Outras dicas dos consultores passam pela discrição. Isso significa, por exemplo, não usar o e-mail corporativo para combinar procedimentos relativos ao processo de seleção, pois é possível que ele seja monitorado pela companhia. Também não convém comentar sobre o processo com colegas de trabalho. “Pode ser uma exposição sem necessidade”, avalia Sandra Finardi, do grupo DMRH. Mas se esse colega é de fato alguém de convívio mais íntimo e em quem se deposita confiança, vale sondá-lo a respeito da oportunidade, especialmente se ele tem conhecimento do mercado ou da outra empresa, sempre deixando claro que o assunto requer sigilo.
Marcar encontros em lugares públicos, como em restaurantes ou cafés, é uma tática que disfarça o intento da conversa. “Não parece que é uma entrevista de emprego”, diz Ricardo Rocha, gerente executivo da empresa de recrutamento Michael Page. No entanto, reza a Lei de Murphy que uma pessoa que trabalha na mesma organização do entrevistado – ou até o próprio chefe – poderá casualmente estar nesse mesmo lugar, no mesmo dia e no mesmo horário. Mais ainda: dependendo do setor, aquele com quem se almoça correrá o risco de ser reconhecido pelo “espião”.
Em uma situação como essa, não é recomendado negar o óbvio para quem o flagrou. Sandra sugere o seguinte discurso: “Recebi uma abordagem e fui conversar para entender o que era. É o mercado, não significa que eu queira sair da empresa”. Se a réplica for “Por que não me contou?”, a tréplica pode seguir pela via do “Queria esperar o processo maturar, saber se valia a pena abri-lo para você”, enfatiza.

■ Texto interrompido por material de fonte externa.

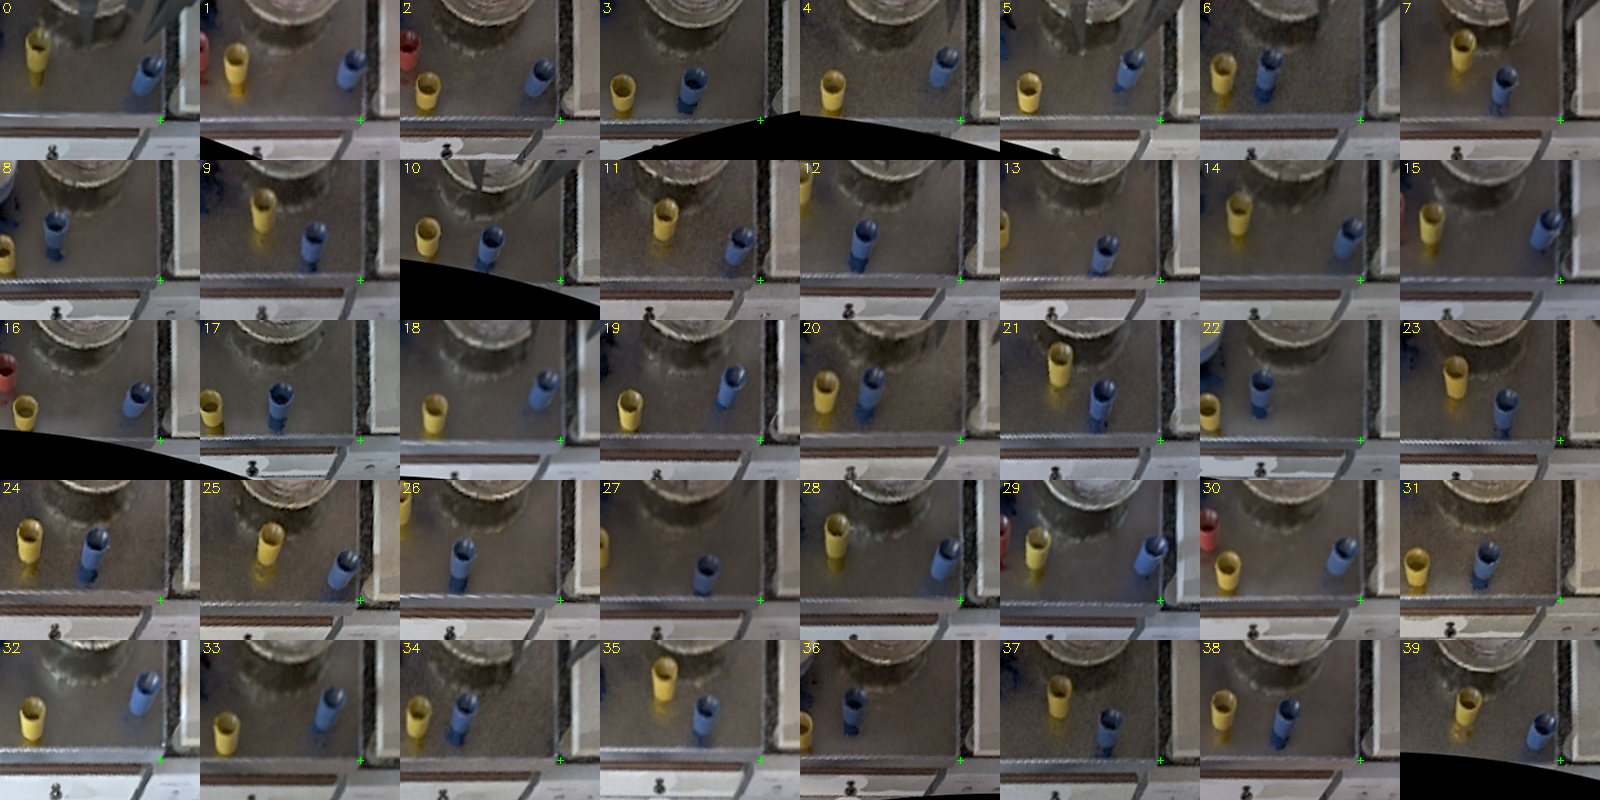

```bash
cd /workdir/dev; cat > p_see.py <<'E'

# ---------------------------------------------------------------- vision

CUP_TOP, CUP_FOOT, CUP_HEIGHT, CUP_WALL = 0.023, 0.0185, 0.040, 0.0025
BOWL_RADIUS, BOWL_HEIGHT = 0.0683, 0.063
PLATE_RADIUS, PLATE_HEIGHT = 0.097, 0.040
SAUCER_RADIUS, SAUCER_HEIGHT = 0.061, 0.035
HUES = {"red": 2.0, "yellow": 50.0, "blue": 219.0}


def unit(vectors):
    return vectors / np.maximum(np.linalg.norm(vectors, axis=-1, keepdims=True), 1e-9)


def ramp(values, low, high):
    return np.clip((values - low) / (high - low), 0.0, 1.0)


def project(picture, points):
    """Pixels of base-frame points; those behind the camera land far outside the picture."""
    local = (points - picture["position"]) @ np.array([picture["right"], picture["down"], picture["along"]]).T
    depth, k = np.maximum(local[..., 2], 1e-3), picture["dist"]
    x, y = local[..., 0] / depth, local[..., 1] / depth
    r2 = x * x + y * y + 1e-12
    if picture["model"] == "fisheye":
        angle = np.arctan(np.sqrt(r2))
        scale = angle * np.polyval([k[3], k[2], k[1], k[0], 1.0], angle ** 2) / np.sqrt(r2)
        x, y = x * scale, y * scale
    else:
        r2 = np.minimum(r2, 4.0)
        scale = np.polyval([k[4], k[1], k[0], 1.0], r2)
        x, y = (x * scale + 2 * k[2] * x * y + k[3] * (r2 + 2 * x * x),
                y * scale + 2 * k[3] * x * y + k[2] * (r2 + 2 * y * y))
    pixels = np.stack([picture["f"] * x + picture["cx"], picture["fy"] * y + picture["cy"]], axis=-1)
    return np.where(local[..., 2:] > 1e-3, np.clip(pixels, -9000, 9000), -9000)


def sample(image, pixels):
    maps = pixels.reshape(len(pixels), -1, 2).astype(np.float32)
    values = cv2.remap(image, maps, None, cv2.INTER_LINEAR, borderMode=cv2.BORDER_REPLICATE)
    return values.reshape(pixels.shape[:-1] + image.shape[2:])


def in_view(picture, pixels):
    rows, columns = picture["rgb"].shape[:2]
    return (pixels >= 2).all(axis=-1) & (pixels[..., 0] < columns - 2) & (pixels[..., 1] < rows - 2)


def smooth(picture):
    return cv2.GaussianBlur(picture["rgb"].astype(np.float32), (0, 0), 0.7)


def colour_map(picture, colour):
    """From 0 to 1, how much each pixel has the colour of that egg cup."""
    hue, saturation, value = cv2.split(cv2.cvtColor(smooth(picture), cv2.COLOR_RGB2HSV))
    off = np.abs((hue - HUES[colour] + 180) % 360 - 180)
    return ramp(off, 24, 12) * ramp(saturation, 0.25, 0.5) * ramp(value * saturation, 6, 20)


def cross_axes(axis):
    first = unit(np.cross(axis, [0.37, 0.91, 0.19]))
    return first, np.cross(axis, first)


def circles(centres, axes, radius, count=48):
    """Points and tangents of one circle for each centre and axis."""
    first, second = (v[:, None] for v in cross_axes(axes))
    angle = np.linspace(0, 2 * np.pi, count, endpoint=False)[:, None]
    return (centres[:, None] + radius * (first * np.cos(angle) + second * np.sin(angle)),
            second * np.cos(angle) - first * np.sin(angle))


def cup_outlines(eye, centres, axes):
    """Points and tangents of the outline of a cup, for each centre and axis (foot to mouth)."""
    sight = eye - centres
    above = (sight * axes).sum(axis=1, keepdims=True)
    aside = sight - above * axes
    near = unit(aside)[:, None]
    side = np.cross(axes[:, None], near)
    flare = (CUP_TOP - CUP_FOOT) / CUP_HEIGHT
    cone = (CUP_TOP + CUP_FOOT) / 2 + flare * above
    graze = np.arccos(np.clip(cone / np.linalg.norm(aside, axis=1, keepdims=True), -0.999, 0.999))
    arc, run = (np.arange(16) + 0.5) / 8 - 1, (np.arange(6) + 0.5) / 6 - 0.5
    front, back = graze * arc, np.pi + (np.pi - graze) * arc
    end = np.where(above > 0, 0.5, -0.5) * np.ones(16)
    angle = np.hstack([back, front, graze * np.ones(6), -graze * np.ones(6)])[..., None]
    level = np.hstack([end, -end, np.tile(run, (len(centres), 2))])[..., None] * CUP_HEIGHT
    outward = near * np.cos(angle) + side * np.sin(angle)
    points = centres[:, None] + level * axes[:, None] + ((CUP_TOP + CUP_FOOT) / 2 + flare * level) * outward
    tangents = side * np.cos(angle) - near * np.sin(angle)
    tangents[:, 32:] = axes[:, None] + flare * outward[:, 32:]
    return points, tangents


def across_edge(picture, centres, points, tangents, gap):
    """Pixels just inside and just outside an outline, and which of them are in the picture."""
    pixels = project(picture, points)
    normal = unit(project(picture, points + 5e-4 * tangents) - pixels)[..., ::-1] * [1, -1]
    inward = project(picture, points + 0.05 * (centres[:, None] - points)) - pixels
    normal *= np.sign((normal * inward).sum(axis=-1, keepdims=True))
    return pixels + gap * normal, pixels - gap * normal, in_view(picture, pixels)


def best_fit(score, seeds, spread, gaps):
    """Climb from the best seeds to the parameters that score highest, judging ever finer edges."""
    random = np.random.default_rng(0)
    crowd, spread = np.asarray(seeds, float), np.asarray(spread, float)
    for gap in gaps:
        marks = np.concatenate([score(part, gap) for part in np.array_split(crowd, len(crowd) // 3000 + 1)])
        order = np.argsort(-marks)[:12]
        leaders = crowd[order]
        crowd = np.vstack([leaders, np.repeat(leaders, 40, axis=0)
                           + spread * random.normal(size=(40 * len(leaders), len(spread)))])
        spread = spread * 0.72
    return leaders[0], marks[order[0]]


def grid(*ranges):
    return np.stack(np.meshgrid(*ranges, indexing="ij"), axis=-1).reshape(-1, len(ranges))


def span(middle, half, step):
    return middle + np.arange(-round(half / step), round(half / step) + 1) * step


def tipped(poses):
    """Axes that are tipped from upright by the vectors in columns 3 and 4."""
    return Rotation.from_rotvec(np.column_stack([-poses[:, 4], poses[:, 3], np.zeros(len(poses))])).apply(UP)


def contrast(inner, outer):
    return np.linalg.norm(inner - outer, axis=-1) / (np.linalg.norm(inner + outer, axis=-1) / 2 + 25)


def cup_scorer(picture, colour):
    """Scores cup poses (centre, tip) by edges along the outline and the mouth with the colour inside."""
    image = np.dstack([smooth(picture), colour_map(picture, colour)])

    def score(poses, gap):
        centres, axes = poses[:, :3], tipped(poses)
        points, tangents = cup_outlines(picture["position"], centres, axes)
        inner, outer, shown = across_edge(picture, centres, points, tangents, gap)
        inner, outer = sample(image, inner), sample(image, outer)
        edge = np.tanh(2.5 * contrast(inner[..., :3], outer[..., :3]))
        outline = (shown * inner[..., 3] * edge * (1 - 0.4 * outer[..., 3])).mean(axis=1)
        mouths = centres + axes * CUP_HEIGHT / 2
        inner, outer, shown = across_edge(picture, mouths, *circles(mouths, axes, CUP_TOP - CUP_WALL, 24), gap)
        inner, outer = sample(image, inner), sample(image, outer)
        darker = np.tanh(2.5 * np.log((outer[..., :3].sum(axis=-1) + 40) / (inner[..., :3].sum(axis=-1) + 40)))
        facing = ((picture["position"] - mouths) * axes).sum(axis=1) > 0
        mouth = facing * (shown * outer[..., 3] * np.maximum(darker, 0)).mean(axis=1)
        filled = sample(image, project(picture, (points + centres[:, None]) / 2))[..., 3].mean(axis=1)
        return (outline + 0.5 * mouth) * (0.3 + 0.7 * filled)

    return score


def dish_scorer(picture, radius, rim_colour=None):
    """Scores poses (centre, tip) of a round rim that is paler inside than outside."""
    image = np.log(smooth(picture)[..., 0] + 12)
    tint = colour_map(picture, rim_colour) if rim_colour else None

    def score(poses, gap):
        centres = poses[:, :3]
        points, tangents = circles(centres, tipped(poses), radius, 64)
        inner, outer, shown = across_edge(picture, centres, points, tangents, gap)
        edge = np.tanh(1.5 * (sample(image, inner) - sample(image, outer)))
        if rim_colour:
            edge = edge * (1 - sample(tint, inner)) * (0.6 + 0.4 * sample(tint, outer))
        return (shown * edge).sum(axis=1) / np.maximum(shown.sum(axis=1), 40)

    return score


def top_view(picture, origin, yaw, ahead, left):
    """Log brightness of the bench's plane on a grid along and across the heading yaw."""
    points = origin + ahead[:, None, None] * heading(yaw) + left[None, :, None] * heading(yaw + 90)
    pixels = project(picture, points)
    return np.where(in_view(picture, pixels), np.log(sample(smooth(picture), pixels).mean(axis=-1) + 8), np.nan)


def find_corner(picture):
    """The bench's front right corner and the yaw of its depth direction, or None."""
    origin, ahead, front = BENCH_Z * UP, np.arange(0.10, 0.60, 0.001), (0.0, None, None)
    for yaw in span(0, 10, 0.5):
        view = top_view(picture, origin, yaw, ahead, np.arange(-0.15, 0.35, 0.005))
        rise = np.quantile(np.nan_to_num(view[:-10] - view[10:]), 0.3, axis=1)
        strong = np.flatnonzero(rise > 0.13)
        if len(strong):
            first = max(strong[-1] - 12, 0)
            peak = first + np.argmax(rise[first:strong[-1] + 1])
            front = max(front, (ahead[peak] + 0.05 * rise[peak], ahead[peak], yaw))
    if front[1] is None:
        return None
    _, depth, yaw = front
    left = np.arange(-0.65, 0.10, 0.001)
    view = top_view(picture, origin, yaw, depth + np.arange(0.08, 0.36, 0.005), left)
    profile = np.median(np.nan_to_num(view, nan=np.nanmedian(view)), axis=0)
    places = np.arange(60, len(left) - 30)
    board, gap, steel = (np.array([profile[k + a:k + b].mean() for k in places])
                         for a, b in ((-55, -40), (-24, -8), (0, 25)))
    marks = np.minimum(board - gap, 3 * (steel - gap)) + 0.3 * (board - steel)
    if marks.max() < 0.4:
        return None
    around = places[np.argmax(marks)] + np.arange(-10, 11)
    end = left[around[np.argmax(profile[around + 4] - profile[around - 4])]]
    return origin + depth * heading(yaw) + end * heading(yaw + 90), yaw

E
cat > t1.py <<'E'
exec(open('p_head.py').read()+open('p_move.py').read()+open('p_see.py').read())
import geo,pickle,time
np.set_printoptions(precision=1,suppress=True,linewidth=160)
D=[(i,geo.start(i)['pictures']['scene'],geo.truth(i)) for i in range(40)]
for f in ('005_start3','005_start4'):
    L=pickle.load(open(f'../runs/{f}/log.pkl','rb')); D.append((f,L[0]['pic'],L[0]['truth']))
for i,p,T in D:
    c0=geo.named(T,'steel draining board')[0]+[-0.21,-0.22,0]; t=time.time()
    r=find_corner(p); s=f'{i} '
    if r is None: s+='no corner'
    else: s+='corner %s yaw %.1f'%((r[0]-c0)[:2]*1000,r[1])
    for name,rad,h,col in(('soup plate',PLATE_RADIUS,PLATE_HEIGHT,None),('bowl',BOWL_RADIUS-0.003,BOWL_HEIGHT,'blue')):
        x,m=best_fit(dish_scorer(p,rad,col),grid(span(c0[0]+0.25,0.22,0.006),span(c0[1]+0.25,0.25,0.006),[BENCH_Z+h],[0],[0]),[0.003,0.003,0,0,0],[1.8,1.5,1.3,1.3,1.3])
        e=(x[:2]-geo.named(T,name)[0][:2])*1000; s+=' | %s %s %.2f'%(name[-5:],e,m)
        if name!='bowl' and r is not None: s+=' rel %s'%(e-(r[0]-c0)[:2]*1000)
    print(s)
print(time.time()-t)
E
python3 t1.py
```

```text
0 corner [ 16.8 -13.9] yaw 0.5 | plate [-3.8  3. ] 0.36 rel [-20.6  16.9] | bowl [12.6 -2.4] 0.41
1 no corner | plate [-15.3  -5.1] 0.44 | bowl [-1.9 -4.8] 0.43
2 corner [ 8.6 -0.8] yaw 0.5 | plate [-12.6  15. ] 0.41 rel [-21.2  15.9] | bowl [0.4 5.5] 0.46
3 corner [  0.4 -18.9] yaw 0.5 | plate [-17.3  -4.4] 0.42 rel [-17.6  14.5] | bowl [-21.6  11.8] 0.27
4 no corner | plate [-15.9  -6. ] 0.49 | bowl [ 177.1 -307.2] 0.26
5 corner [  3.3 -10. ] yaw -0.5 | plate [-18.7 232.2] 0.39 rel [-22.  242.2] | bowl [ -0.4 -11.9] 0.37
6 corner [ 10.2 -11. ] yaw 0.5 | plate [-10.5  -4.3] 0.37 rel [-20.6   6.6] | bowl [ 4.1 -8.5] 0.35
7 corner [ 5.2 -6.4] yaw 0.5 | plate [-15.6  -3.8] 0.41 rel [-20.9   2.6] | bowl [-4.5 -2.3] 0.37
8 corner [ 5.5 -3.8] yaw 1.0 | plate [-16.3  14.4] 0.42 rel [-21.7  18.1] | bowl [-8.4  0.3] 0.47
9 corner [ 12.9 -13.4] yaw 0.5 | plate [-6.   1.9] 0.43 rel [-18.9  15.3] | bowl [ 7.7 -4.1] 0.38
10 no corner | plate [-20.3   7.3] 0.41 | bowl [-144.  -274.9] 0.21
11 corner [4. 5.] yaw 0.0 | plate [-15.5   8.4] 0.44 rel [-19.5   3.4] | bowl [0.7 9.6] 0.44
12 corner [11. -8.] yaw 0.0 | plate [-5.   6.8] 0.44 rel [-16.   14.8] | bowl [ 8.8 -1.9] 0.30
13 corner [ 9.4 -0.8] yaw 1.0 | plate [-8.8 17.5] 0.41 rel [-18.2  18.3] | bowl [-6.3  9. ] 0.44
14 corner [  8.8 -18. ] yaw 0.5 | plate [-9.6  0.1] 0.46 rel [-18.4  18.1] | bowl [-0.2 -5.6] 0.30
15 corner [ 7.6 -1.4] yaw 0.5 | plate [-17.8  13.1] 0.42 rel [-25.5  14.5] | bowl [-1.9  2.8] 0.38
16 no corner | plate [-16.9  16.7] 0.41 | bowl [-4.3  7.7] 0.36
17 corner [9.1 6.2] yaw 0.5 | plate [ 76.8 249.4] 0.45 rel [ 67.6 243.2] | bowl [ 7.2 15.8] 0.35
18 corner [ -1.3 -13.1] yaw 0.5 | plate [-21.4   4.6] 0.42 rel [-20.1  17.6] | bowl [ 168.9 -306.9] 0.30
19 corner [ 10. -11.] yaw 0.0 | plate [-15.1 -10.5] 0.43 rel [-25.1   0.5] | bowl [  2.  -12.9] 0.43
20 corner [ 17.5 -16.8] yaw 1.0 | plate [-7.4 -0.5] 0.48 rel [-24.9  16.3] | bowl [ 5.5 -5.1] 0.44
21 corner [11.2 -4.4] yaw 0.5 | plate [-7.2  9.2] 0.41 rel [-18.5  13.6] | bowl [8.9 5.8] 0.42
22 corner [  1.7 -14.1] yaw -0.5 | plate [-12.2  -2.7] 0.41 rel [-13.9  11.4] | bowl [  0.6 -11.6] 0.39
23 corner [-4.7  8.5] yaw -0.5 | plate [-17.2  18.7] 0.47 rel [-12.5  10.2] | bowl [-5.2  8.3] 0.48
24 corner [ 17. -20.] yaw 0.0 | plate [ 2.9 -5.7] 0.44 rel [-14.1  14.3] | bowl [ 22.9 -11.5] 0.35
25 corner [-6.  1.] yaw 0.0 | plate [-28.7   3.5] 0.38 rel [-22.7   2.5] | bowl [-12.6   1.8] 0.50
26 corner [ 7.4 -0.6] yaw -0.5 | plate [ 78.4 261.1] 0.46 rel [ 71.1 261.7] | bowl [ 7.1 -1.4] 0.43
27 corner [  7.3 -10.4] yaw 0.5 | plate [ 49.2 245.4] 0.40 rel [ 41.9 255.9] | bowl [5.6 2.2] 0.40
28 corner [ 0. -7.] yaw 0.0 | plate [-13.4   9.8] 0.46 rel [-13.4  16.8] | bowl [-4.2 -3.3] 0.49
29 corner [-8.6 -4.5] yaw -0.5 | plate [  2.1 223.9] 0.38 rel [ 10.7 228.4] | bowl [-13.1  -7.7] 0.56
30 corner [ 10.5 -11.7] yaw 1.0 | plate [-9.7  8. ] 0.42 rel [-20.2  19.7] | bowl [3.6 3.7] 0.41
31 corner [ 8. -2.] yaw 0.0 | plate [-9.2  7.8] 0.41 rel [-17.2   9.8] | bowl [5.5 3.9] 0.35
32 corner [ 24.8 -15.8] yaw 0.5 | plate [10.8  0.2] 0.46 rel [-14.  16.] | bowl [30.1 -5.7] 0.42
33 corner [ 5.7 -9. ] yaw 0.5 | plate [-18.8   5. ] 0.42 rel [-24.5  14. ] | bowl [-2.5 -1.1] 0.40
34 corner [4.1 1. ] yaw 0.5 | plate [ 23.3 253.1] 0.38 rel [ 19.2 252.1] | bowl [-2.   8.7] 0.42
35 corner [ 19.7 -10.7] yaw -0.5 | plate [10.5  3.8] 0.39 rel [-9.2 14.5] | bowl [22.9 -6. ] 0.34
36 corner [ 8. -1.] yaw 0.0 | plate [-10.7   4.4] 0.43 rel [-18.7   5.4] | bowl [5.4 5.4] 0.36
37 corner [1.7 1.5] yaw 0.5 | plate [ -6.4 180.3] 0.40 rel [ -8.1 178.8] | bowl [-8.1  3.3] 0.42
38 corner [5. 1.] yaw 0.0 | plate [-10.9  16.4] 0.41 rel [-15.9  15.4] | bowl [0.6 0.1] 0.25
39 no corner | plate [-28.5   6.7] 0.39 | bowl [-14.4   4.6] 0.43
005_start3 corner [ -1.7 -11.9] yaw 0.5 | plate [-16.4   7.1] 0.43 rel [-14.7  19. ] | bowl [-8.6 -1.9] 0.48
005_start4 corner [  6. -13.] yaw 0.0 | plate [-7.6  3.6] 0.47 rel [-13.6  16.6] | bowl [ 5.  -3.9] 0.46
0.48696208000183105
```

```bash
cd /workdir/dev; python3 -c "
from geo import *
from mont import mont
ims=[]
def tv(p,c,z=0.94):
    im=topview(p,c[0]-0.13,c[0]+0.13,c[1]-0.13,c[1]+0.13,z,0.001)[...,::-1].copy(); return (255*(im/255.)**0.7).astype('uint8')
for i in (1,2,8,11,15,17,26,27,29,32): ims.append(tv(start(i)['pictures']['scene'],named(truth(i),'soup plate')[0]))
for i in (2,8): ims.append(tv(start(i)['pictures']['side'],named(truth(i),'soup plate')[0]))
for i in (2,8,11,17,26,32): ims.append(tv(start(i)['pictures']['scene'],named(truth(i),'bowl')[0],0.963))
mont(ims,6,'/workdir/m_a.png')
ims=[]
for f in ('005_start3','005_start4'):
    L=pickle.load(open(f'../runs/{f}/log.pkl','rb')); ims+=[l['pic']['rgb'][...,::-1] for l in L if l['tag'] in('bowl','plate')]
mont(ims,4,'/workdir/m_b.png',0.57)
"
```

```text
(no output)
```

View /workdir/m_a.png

“Valer a pena”, por sinal, é um critério a ser fortemente levado em consideração antes de entrar em um processo de seleção mesmo estando empregado. “É preciso fazer filtro inicial de motivação, analisar os desafios e o que se espera do projeto apresentado”, afirma Rocha. “A relação com o headhunter deve ser muito aberta.”
Essa abertura não caracterizava o comportamento de Edvaldo Souza, de 41 anos, nas ocasiões em que foi sondado enquanto gerente de primeira linha em uma grande companhia brasileira. Em um ano em que ele tinha a expectativa de se tornar sócio da empresa, um diretor dobrou seu bônus com a condição de que não trocasse de emprego. “Naquele período recebi muitas ligações de headhunters. Achava que poderia estar sendo testado e fui muito radical, nem queria ouvir o que tinham a dizer”, conta.
Tal postura, segundo percebeu depois, fez com que seu network ficasse muito restrito. Quando precisou sair para o mercado, notou que deveria ter agido de outra maneira. A partir de então, passou a ver os recrutadores especializados de outra forma e a lhes dispensar outro tipo de tratamento. “São eles que orientam sobre o que você vai encontrar do outro lado.”
Hoje, Souza é presidente da Ledervinmatec, empresa de laminados sintéticos à qual chegou quatro anos e meio atrás como gerente de planejamento – ocupa o cargo atual há oito meses. Um relacionamento de total transparência com seus empregadores permite que tenha contatos amigáveis com headhunters, os quais ajuda até com indicações para vagas. Já chegou mesmo a conversar sobre convites para tirá-lo da companhia, mas julga a tarefa “bastante complicada” para quem pensa em empreendê-la atualmente. “A abertura é muito salutar, faz bem até para a própria empresa. Se o executivo recebe consecutivas propostas e permanece onde está, é um bom sinal.”